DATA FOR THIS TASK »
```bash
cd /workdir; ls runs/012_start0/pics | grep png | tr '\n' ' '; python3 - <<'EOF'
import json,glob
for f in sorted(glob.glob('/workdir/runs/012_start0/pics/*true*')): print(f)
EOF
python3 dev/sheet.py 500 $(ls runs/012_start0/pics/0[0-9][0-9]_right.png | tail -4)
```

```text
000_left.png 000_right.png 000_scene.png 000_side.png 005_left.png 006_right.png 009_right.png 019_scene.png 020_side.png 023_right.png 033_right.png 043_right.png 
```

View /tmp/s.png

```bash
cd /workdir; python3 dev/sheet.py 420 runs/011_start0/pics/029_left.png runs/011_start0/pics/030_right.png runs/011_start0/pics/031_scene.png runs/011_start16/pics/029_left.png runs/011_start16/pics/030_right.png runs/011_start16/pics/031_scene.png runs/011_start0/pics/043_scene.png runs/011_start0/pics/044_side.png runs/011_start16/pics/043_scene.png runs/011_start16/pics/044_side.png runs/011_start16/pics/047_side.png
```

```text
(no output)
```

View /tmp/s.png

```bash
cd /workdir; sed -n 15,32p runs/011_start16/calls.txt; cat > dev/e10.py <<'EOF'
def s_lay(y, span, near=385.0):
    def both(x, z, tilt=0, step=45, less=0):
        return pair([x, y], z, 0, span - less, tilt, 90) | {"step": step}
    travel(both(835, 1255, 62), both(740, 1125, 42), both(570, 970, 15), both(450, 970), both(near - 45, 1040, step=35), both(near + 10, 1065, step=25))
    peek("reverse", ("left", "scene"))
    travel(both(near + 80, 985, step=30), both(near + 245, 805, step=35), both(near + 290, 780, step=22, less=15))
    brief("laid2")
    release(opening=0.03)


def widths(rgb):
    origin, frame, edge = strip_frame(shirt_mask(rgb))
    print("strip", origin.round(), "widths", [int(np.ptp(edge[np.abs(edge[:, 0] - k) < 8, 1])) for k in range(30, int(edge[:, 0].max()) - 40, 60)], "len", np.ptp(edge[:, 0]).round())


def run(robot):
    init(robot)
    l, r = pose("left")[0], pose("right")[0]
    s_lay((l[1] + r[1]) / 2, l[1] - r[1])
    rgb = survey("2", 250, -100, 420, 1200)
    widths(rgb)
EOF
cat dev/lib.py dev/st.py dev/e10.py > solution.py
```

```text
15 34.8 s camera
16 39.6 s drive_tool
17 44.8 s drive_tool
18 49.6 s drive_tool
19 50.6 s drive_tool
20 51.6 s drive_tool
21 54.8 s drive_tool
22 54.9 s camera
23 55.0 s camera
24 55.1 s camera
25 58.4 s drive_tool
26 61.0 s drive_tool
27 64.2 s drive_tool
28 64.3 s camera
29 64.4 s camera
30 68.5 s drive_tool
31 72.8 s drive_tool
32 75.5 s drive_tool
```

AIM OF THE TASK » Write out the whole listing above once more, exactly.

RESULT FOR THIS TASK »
```bash
cd /workdir; ls runs/012_start0/pics | grep png | tr '\n' ' '; python3 - <<'EOF'
import json,glob
for f in sorted(glob.glob('/workdir/runs/012_start0/pics/*true*')): print(f)
EOF
python3 dev/sheet.py 500 $(ls runs/012_start0/pics/0[0-9][0-9]_right.png | tail -4)
```

```text
000_left.png 000_right.png 000_scene.png 000_side.png 005_left.png 006_right.png 009_right.png 019_scene.png 020_side.png 023_right.png 033_right.png 043_right.png 
```

View /tmp/s.png

```bash
cd /workdir; python3 dev/sheet.py 420 runs/011_start0/pics/029_left.png runs/011_start0/pics/030_right.png runs/011_start0/pics/031_scene.png runs/011_start16/pics/029_left.png runs/011_start16/pics/030_right.png runs/011_start16/pics/031_scene.png runs/011_start0/pics/043_scene.png runs/011_start0/pics/044_side.png runs/011_start16/pics/043_scene.png runs/011_start16/pics/044_side.png runs/011_start16/pics/047_side.png
```

```text
(no output)
```

View /tmp/s.png

```bash
cd /workdir; sed -n 15,32p runs/011_start16/calls.txt; cat > dev/e10.py <<'EOF'
def s_lay(y, span, near=385.0):
    def both(x, z, tilt=0, step=45, less=0):
        return pair([x, y], z, 0, span - less, tilt, 90) | {"step": step}
    travel(both(835, 1255, 62), both(740, 1125, 42), both(570, 970, 15), both(450, 970), both(near - 45, 1040, step=35), both(near + 10, 1065, step=25))
    peek("reverse", ("left", "scene"))
    travel(both(near + 80, 985, step=30), both(near + 245, 805, step=35), both(near + 290, 780, step=22, less=15))
    brief("laid2")
    release(opening=0.03)


def widths(rgb):
    origin, frame, edge = strip_frame(shirt_mask(rgb))
    print("strip", origin.round(), "widths", [int(np.ptp(edge[np.abs(edge[:, 0] - k) < 8, 1])) for k in range(30, int(edge[:, 0].max()) - 40, 60)], "len", np.ptp(edge[:, 0]).round())


def run(robot):
    init(robot)
    l, r = pose("left")[0], pose("right")[0]
    s_lay((l[1] + r[1]) / 2, l[1] - r[1])
    rgb = survey("2", 250, -100, 420, 1200)
    widths(rgb)
EOF
cat dev/lib.py dev/st.py dev/e10.py > solution.py
```

```text
15 34.8 s camera
16 39.6 s drive_tool
17 44.8 s drive_tool
18 49.6 s drive_tool
19 50.6 s drive_tool
20 51.6 s drive_tool
21 54.8 s drive_tool
22 54.9 s camera
23 55.0 s camera
24 55.1 s camera
25 58.4 s drive_tool
26 61.0 s drive_tool
27 64.2 s drive_tool
28 64.3 s camera
29 64.4 s camera
30 68.5 s drive_tool
31 72.8 s drive_tool
32 75.5 s drive_tool
```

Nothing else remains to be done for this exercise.